By NEIL HARTNELL
Tribune Business Editor
nhartnell@tribunemedia.net
The Government must not allow its borrowing of $233m in IMF Special Drawing Rights (SDRs) from the Central Bank to be perceived as “a panic exercise”, a Bahamian commercial banker has warned.
Gowon Bowe, Fidelity Bank (Bahamas) chief executive, told Tribune Business that the Government cannot afford to conduct its financing activities “in a vacuum” as he queried why the Central Bank Act was not reformed to facilitate the transaction prior to the two sides agreeing to it.
Suggesting that the situation again highlighted the need for a comprehensive debt management strategy that the Government sticks to, he added that the administration’s move to access the International Monetary Fund (IMF) SDRs could “cause concern in some quarters if it is seen to be reactionary” and not part of an overall plan.’
Pointing out that the SDRs are typically a short-term financing facility that the Central Bank has to repay to the IMF, Mr Bowe pointed out that the monetary policy regulator is now reliant on the Government to repay it first. And the borrowing also seemed to run contrary to the Central Bank Act itself, which was drawn up and enacted at least partially to limit its exposure and lending to the Government.

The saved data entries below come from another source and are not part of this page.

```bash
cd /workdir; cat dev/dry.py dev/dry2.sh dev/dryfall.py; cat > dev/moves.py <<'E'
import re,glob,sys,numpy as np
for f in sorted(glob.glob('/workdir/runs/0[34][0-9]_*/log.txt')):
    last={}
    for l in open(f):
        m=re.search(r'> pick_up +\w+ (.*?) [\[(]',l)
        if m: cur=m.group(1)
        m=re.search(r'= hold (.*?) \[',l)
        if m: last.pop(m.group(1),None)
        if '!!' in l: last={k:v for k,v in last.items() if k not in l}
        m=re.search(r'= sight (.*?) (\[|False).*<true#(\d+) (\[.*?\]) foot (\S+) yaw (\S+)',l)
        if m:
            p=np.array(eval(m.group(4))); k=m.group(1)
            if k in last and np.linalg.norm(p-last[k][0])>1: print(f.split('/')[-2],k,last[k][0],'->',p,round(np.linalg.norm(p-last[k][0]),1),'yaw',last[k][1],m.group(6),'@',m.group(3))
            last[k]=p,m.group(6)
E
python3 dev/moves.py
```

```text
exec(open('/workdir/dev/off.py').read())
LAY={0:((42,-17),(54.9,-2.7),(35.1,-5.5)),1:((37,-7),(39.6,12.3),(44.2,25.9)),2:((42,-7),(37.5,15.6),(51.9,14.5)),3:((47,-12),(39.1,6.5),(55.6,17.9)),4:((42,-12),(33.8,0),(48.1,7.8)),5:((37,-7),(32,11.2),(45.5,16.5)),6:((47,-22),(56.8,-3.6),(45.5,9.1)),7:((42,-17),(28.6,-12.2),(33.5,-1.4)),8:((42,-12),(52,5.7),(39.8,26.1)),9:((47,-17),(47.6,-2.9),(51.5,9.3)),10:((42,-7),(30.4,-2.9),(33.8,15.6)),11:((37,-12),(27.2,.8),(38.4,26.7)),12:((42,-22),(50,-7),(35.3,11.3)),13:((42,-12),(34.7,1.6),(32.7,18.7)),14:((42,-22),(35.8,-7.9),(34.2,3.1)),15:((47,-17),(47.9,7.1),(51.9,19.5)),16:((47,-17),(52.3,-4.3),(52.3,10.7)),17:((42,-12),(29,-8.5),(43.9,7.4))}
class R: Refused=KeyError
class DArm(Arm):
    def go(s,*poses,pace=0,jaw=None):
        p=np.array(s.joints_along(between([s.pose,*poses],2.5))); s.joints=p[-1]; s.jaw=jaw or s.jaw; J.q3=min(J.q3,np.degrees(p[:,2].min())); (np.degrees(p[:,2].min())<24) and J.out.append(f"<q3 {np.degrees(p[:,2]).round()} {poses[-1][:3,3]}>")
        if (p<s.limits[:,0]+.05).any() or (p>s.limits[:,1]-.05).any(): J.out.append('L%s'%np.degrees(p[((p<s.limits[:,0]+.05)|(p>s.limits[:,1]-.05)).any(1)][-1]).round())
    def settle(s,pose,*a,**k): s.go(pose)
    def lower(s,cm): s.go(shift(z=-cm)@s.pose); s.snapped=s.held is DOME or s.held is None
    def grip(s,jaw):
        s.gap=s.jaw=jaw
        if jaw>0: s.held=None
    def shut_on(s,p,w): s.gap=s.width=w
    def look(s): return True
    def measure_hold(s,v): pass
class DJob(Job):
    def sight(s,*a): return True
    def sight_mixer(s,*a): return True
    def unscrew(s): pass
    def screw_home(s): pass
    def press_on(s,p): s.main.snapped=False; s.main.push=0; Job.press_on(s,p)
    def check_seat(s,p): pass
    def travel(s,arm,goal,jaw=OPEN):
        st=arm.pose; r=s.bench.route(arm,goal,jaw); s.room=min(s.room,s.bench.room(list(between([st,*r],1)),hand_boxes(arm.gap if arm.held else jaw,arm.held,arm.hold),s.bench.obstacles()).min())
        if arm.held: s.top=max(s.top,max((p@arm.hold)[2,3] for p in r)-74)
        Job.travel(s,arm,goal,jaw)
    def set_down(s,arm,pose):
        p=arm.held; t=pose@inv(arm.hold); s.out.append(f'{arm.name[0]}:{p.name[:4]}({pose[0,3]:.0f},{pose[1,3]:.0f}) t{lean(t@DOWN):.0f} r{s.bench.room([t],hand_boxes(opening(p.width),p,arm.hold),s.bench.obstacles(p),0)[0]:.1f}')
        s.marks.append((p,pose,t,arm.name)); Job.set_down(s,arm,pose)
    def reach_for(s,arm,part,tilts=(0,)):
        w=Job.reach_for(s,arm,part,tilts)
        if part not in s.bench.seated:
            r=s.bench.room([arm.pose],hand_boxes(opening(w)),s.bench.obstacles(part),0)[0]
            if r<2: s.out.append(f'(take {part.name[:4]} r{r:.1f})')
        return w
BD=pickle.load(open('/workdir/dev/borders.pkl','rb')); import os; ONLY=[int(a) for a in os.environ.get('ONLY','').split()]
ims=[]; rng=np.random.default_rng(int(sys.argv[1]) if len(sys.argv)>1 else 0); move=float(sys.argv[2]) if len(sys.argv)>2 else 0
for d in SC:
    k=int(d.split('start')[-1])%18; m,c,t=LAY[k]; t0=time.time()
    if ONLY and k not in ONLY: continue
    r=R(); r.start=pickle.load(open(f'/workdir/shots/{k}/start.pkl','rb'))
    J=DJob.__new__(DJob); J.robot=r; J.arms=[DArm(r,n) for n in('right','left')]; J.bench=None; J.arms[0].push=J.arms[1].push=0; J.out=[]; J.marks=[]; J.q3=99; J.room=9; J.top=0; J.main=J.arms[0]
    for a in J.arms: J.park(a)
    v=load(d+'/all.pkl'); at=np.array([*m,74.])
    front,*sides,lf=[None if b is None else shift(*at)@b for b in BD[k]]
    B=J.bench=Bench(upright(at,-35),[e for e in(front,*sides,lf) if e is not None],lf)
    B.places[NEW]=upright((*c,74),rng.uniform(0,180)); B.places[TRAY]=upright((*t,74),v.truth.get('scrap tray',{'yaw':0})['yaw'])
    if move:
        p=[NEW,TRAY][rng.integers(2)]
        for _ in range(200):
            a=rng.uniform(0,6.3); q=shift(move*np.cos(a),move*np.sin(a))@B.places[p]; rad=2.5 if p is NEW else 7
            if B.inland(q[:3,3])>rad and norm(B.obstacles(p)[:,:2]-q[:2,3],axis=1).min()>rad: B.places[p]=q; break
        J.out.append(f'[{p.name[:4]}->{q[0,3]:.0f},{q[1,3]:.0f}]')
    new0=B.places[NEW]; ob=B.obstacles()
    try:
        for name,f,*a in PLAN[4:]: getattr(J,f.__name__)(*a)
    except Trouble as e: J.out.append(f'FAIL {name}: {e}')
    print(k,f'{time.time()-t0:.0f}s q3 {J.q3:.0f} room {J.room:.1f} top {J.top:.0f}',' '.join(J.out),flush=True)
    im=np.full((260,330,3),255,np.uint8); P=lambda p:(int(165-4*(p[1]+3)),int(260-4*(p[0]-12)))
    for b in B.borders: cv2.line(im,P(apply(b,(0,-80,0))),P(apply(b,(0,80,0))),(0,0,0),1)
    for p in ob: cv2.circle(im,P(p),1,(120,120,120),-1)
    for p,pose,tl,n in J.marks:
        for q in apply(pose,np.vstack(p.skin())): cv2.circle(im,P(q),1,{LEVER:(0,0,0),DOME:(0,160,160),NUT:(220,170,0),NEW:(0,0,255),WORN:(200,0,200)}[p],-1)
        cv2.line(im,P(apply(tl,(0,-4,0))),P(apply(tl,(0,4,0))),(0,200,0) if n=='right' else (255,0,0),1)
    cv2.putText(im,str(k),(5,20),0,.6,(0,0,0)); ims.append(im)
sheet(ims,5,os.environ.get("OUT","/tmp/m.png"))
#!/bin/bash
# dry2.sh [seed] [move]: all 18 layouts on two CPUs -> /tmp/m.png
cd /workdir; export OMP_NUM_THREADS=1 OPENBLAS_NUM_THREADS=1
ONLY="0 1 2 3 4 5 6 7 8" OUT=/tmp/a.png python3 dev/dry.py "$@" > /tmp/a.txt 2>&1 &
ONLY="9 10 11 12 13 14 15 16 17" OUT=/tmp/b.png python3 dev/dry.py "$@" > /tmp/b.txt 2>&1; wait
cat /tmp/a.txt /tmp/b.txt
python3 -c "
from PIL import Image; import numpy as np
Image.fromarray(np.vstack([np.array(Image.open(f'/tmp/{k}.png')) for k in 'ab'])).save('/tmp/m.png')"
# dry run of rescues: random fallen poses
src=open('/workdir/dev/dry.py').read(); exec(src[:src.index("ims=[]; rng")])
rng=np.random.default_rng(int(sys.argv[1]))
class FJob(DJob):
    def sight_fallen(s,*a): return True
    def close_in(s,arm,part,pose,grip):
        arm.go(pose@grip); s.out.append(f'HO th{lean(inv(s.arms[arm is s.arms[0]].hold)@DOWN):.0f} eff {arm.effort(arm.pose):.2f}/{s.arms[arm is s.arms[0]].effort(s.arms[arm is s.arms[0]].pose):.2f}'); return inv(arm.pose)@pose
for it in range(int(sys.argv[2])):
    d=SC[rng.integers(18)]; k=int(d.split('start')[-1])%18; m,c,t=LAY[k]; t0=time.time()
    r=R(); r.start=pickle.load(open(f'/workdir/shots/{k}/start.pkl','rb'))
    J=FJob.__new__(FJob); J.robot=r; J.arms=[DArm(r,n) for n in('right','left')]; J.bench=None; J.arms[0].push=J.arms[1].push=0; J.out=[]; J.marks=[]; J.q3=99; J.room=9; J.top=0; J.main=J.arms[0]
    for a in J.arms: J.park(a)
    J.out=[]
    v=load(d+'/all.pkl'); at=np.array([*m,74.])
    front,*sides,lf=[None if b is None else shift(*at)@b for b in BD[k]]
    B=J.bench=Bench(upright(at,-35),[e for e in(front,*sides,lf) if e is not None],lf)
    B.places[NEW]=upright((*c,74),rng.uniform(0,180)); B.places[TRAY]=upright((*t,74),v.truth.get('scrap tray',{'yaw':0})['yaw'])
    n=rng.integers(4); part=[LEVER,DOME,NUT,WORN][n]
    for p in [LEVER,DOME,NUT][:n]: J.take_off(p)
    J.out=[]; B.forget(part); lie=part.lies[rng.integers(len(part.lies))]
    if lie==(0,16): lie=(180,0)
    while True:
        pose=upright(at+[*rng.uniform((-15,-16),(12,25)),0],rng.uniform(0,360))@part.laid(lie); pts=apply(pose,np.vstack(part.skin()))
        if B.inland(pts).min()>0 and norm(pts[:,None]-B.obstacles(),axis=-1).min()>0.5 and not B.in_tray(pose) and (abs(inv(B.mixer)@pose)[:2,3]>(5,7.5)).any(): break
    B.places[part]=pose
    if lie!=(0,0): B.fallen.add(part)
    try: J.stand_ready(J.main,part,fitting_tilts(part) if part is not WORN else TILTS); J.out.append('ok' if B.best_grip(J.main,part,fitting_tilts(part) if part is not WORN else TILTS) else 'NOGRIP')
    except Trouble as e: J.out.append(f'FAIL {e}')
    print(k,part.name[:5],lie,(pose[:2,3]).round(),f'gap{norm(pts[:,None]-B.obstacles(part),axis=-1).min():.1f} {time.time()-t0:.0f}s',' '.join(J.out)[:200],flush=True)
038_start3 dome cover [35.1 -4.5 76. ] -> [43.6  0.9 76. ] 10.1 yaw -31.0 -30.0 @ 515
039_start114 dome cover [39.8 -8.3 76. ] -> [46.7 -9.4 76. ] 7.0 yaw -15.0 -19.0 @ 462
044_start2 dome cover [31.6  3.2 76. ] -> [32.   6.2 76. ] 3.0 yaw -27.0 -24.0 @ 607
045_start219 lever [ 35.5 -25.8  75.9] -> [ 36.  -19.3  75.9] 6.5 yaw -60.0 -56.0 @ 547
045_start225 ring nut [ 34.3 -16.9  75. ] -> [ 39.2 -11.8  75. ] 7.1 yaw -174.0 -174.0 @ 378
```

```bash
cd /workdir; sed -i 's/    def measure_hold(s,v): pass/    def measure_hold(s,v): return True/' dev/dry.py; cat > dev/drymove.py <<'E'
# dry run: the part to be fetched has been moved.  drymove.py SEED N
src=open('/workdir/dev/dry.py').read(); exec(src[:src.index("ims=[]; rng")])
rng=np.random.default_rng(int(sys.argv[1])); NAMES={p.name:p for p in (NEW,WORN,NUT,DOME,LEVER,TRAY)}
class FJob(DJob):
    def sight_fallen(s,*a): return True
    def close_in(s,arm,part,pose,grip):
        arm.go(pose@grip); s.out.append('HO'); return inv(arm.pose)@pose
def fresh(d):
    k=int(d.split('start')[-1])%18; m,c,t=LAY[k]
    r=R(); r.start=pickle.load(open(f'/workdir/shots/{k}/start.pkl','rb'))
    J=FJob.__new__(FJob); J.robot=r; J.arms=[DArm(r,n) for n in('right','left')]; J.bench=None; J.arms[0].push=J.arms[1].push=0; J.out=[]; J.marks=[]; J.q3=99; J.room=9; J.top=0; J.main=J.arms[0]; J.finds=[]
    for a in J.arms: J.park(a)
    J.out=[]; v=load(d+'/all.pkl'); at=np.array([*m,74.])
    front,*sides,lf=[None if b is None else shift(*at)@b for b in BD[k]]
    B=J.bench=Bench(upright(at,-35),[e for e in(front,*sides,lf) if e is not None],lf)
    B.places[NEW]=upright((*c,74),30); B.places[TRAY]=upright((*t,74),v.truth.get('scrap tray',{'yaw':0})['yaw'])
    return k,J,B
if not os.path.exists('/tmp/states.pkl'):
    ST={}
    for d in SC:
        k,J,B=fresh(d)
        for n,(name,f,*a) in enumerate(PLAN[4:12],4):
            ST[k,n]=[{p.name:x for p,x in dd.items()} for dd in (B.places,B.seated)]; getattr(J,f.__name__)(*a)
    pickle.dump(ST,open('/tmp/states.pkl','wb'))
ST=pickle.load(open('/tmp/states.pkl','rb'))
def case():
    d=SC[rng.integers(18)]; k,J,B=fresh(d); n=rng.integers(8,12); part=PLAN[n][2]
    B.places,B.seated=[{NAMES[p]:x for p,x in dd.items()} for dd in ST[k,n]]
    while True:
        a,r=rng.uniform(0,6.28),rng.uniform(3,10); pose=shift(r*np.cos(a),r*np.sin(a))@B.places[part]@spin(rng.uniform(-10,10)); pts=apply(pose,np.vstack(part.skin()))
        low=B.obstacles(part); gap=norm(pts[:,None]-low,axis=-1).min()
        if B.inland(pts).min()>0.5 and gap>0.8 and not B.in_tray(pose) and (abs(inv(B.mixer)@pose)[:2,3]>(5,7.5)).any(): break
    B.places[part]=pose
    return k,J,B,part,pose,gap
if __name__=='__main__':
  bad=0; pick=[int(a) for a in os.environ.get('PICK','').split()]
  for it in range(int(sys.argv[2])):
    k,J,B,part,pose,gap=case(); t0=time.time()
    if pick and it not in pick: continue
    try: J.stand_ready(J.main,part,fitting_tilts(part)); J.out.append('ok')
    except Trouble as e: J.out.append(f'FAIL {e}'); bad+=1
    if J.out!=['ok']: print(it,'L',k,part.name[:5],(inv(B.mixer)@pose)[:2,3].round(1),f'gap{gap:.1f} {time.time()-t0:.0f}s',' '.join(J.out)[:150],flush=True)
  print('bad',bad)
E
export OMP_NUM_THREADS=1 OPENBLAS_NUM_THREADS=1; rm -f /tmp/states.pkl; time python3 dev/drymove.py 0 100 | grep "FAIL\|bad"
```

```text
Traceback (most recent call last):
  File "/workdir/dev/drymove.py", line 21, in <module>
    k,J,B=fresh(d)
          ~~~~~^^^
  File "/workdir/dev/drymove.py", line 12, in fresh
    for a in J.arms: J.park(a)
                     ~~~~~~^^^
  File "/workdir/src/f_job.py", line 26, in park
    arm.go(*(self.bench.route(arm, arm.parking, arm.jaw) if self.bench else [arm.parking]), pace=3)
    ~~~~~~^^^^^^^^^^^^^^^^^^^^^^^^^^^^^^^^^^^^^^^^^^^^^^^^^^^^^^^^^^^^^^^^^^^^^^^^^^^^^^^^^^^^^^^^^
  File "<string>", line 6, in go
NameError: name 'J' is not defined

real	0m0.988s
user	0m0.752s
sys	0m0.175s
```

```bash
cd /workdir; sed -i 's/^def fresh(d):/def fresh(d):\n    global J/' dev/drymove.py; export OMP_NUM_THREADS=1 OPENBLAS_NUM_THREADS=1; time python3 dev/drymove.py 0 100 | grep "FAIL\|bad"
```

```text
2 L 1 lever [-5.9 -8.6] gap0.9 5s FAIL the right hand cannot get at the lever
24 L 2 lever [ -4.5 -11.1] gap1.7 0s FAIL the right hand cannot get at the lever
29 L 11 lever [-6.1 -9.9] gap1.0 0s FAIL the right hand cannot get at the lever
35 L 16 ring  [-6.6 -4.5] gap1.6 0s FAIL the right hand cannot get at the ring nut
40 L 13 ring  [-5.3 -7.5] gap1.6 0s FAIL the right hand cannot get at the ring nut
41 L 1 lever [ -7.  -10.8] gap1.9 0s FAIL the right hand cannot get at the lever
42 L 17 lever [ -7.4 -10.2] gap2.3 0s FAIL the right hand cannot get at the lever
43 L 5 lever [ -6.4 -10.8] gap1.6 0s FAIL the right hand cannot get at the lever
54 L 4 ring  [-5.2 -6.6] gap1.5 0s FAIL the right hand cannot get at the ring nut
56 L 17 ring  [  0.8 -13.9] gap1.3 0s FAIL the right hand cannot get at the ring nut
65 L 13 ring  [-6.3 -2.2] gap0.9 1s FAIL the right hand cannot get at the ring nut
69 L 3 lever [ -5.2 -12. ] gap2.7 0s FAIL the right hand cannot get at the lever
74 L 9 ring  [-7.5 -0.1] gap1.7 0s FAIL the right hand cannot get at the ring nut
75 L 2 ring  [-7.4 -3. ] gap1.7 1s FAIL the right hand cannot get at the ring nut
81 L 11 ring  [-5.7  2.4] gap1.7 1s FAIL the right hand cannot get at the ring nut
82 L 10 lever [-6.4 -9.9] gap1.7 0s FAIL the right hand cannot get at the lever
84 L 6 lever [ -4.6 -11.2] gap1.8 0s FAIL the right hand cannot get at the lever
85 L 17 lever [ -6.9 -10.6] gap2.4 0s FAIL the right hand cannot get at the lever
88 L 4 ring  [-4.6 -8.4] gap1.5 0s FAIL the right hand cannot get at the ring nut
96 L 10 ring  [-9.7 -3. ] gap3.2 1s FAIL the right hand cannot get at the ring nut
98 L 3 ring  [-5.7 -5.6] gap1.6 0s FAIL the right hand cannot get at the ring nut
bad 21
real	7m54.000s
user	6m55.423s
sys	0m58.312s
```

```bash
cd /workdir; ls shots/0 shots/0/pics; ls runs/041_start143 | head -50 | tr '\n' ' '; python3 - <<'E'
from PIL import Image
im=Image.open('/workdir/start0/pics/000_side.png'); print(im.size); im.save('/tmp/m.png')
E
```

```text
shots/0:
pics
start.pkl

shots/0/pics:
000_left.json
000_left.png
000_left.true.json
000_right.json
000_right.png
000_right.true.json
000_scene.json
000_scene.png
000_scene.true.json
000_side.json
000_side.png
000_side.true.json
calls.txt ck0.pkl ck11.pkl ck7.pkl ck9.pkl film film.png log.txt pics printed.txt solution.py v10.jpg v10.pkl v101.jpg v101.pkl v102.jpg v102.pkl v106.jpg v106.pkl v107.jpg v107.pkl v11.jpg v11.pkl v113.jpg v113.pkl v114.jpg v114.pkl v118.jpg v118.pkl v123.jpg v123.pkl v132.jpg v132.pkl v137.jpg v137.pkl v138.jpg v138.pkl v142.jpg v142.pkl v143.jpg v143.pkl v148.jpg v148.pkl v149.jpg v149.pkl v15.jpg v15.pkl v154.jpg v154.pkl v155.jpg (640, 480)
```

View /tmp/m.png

This exposure has been declining since the Act was passed, and the Fidelity chief said the SDR transaction should be part of a properly articulated, wider debt management initiative and borrowing plan. He indicated there were similarities with the $206.5m Goldman Sachs repurchase or ‘repo’ deal last year, where the Government used funds accumulated to repay future debt maturities as collateral for a foreign currency advance from the investment bank
“The reality is very much like the repo this should not be done in a vacuum,” Mr Bowe said of the $233m SDR borrowing. “It should be very clear that the Government is using this as a bridge facility. It’s not a long-term facility.

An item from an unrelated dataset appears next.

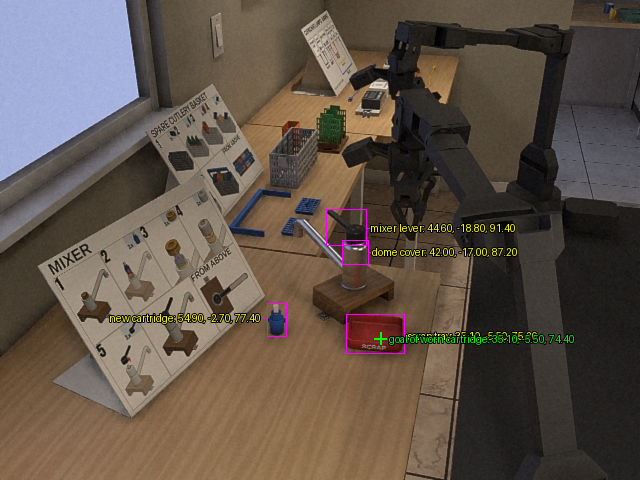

“The issue that presents itself is if there is a proper dent management strategy it means all the evaluation associated with it has been done, and the Government has enacted the legislation and the framework around it is in place to facilitate the transaction. We have to be careful this does not seem, if you like, a panic exercise.
“While the facility is certainly one to be taken advantage of, is this one that came about and was quickly accessed and they didn’t do the necessary amendments to the legislation to ready the legal environment to actually facilitate the transaction?... If this is seen to be reactionary it will cause concern in certain quarters.”
John Rolle, the Central Bank’s governor, last week revealed to Tribune Business that the Memorandum of Understanding (MoU) between the monetary policy regulator and Ministry of Finance stipulates that the Davis administration must change the Central Bank Act to facilitate the transaction.
Suggesting that the “opportunity cost” of not using the IMF-provided financing had “significantly” increased compared to when the SDRs were issued in August 2021, he said they are no longer needed to bolster The Bahamas’ foreign currency reserves given the strength of the country’s post-COVID tourism and wider recovery.
Mr Rolle nevertheless conceded the two sides had put the proverbial cart before the horse by agreeing the transaction prior to giving it the necessary legal underpinning. “The Central Bank worked closely with the Government in concluding these arrangements to access the SDRs,” the governor told this newspaper via an e-mailed reply. “Under the MOU there is an undertaking by the Government to amend the Central Bank Act to cover the use of the 2021 allocations.”
The IMF SDR move thus continues the Davis administration’s strategy of finding creative ways to access low-cost foreign currency debt financing while avoiding the international capital markets. It started with the $206.5m Goldman Sachs repurchase or ‘repo’, and maintained this with a subsequent $385m bond - of which some $200m was guaranteed by the Inter-American Development Bank (IDB).
Simon Wilson, the Ministry of Finance’s financial secretary, previously said the MoU would provide the Government with access to cheap foreign currency financing that was an estimated 700 basis points below prevailing market rates.
Based on the $233m valuation presently assigned to the SDRs, he argued that this seven percentage point differential could generate close to $20m in annual interest savings for hard-pressed Bahamian taxpayers compared to the likely rates if the Government had to borrow in the international capital markets.
Mr Wilson also argued that the Government’s SDR borrowing was also aligned with the IMF’s stated reason for issuing them, which was use for “fiscal purposes”. This is partially backed by the Central Bank’s August 2021 release, which says: “Countries can decide whether policy buffers would be used to increase the flexibility of fiscal and monetary policies, including for pandemic-related deficit financing, debt management operations, promoting external debt sustainability, financial stability or balance of payments needs.”